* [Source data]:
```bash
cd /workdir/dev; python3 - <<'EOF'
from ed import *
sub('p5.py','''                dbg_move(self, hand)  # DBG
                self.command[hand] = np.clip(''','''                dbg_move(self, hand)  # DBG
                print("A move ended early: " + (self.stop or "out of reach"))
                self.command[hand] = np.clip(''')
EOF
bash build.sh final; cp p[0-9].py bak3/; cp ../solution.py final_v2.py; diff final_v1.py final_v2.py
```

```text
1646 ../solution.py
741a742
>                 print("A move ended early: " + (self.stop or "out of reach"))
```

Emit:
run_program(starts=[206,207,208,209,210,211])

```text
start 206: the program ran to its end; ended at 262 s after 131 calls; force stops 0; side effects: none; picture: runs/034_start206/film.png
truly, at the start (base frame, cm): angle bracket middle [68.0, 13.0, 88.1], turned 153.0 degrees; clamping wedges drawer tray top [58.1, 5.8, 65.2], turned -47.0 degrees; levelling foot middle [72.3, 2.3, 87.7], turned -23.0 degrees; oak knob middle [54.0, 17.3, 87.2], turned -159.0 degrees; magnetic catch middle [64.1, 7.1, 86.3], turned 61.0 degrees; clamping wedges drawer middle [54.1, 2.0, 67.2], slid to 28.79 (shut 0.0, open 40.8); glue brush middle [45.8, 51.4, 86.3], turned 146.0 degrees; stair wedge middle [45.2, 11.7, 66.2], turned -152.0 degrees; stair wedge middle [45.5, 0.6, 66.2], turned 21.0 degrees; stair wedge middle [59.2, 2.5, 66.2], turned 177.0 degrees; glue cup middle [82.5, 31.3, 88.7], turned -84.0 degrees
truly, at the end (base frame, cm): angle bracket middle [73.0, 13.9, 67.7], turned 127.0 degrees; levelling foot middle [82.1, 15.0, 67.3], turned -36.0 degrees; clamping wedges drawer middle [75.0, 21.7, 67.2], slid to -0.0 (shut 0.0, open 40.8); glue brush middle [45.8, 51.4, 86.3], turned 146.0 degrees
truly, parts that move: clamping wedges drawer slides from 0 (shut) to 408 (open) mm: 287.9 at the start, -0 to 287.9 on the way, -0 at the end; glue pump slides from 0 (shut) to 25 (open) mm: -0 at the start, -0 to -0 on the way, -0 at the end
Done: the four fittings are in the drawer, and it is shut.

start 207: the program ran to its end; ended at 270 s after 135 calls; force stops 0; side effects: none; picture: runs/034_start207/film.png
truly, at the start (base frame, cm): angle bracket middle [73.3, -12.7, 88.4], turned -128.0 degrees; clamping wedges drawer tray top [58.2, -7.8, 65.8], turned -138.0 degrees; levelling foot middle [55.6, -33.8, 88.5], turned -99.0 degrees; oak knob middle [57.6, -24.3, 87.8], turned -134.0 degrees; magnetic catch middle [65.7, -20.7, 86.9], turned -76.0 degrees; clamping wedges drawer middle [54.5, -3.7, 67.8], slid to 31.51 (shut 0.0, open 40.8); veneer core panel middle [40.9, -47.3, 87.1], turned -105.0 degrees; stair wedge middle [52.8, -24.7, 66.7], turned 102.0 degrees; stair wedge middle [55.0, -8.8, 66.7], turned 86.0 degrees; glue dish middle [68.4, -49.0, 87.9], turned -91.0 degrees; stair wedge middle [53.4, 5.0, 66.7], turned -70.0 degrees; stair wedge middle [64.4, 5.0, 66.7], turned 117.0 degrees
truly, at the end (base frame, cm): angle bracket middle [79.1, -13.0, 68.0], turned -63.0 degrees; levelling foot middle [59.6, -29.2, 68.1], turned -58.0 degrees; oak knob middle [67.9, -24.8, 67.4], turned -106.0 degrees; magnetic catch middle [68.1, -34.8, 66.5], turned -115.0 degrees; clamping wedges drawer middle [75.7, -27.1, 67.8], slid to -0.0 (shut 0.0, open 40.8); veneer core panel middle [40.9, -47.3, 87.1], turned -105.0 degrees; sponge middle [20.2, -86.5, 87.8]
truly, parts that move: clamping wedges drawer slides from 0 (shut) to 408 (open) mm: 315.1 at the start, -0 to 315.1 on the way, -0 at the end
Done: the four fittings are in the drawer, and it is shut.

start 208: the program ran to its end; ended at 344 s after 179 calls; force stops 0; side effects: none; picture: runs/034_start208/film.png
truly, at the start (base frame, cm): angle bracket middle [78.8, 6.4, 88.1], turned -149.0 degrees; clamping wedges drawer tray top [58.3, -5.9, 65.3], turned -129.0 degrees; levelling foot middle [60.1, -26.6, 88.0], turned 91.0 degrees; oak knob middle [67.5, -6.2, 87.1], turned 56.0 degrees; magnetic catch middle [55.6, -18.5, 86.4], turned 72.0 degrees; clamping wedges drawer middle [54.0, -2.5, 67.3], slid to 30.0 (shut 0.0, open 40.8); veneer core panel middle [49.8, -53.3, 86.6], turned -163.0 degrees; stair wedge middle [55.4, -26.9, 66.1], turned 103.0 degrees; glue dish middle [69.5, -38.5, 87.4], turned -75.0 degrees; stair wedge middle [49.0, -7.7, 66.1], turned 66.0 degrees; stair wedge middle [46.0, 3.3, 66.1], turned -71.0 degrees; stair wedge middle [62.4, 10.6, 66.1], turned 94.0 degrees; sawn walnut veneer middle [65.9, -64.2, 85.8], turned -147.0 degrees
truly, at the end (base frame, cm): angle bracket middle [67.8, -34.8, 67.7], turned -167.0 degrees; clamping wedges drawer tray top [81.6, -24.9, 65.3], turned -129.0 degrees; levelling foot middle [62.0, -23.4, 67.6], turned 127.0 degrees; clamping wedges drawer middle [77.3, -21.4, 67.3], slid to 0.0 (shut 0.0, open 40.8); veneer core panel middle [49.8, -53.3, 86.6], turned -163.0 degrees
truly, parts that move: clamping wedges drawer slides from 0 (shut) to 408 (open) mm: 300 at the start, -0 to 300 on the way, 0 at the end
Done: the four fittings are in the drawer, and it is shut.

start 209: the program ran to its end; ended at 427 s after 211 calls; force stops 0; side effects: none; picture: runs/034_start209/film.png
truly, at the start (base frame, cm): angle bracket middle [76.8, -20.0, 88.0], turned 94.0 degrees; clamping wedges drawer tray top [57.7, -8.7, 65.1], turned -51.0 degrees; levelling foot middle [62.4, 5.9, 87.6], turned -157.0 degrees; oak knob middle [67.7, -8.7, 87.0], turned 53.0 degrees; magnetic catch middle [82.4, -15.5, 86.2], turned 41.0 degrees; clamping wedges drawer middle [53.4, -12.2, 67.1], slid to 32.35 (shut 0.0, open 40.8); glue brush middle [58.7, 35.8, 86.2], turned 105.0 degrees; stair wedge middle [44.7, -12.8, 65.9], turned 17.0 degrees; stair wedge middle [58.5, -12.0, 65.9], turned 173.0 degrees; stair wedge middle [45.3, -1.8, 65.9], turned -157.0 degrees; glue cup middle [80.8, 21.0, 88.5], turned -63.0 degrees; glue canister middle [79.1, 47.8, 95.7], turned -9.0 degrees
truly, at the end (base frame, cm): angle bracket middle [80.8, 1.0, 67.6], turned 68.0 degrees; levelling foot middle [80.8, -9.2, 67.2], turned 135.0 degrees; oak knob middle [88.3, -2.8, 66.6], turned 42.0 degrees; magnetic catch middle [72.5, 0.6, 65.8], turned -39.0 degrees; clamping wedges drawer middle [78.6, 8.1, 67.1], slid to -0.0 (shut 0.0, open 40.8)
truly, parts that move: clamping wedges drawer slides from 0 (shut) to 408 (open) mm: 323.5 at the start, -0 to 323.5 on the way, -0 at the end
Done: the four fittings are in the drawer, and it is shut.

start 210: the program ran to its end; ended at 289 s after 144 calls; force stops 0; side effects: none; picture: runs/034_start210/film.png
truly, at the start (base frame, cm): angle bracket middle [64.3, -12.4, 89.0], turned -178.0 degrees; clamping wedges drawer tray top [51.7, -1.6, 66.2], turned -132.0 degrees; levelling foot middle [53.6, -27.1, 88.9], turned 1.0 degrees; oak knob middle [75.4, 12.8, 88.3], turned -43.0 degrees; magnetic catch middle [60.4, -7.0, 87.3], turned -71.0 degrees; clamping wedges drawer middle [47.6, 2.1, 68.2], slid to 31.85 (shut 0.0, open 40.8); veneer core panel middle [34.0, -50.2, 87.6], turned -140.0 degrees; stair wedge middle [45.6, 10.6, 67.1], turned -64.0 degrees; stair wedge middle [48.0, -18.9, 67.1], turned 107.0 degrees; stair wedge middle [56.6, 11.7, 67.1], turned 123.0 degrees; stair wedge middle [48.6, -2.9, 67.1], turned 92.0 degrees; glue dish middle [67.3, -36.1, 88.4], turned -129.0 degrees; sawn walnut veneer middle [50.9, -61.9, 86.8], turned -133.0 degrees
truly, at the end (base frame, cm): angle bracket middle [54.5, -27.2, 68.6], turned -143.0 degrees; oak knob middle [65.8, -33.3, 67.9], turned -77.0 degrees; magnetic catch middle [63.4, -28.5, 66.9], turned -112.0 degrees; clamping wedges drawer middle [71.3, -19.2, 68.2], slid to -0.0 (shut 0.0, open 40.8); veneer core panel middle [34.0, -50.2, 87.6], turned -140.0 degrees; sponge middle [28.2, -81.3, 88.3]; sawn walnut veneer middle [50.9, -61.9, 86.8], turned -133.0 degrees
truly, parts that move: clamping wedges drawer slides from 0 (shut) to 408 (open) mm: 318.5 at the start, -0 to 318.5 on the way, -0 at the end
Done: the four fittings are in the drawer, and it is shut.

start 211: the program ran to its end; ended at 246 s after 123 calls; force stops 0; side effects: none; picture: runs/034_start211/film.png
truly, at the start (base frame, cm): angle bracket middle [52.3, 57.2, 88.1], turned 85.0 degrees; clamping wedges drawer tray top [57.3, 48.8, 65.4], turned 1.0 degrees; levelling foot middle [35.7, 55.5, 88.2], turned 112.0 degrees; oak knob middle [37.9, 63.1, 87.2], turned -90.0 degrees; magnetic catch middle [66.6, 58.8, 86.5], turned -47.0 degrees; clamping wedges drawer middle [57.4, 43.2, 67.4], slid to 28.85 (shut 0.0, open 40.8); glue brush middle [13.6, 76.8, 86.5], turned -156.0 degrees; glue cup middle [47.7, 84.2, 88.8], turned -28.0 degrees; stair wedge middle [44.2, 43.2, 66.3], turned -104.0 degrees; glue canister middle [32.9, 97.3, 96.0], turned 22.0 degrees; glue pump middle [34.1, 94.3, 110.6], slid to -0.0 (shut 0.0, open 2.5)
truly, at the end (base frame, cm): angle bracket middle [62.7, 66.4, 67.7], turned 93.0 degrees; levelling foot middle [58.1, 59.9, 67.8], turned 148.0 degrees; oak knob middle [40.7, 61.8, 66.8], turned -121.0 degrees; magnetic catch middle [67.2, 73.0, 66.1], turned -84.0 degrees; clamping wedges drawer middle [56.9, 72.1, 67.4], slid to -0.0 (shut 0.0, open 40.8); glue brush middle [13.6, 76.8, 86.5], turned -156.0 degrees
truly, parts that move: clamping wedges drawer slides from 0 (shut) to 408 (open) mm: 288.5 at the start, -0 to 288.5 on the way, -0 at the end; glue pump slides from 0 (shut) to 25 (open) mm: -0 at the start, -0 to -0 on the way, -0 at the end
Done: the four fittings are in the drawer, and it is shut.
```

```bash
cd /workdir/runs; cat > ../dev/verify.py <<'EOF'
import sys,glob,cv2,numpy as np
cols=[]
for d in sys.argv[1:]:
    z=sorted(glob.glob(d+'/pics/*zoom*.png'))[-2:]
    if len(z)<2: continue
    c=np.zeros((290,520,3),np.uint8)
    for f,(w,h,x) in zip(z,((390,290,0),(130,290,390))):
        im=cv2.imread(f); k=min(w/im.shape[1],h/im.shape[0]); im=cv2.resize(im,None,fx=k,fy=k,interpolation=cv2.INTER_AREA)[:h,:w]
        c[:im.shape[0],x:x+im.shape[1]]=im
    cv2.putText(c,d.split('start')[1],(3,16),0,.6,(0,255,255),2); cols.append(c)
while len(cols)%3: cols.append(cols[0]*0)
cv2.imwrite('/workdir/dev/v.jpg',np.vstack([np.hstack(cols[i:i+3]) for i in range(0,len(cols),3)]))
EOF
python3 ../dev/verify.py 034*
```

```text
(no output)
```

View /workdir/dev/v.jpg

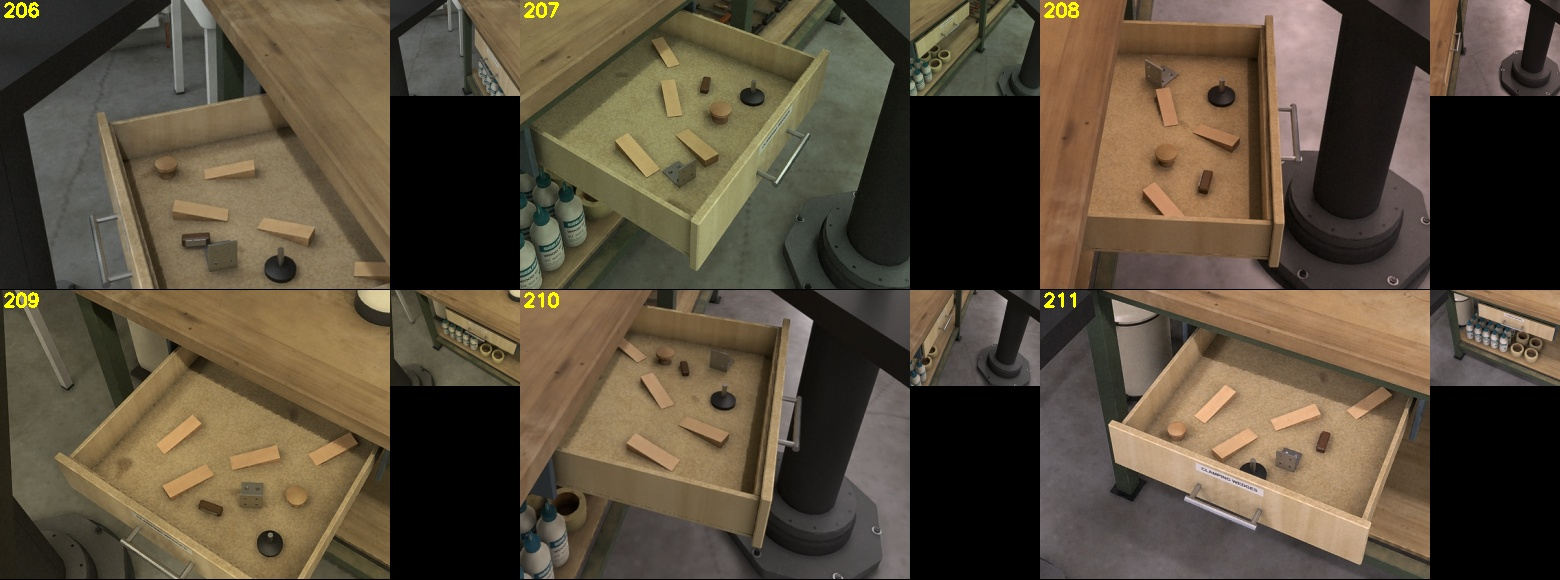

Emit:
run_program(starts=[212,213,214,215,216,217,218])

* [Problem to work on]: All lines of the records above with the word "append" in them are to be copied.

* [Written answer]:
    cv2.putText(c,d.split('start')[1],(3,16),0,.6,(0,255,255),2); cols.append(c)
while len(cols)%3: cols.append(cols[0]*0)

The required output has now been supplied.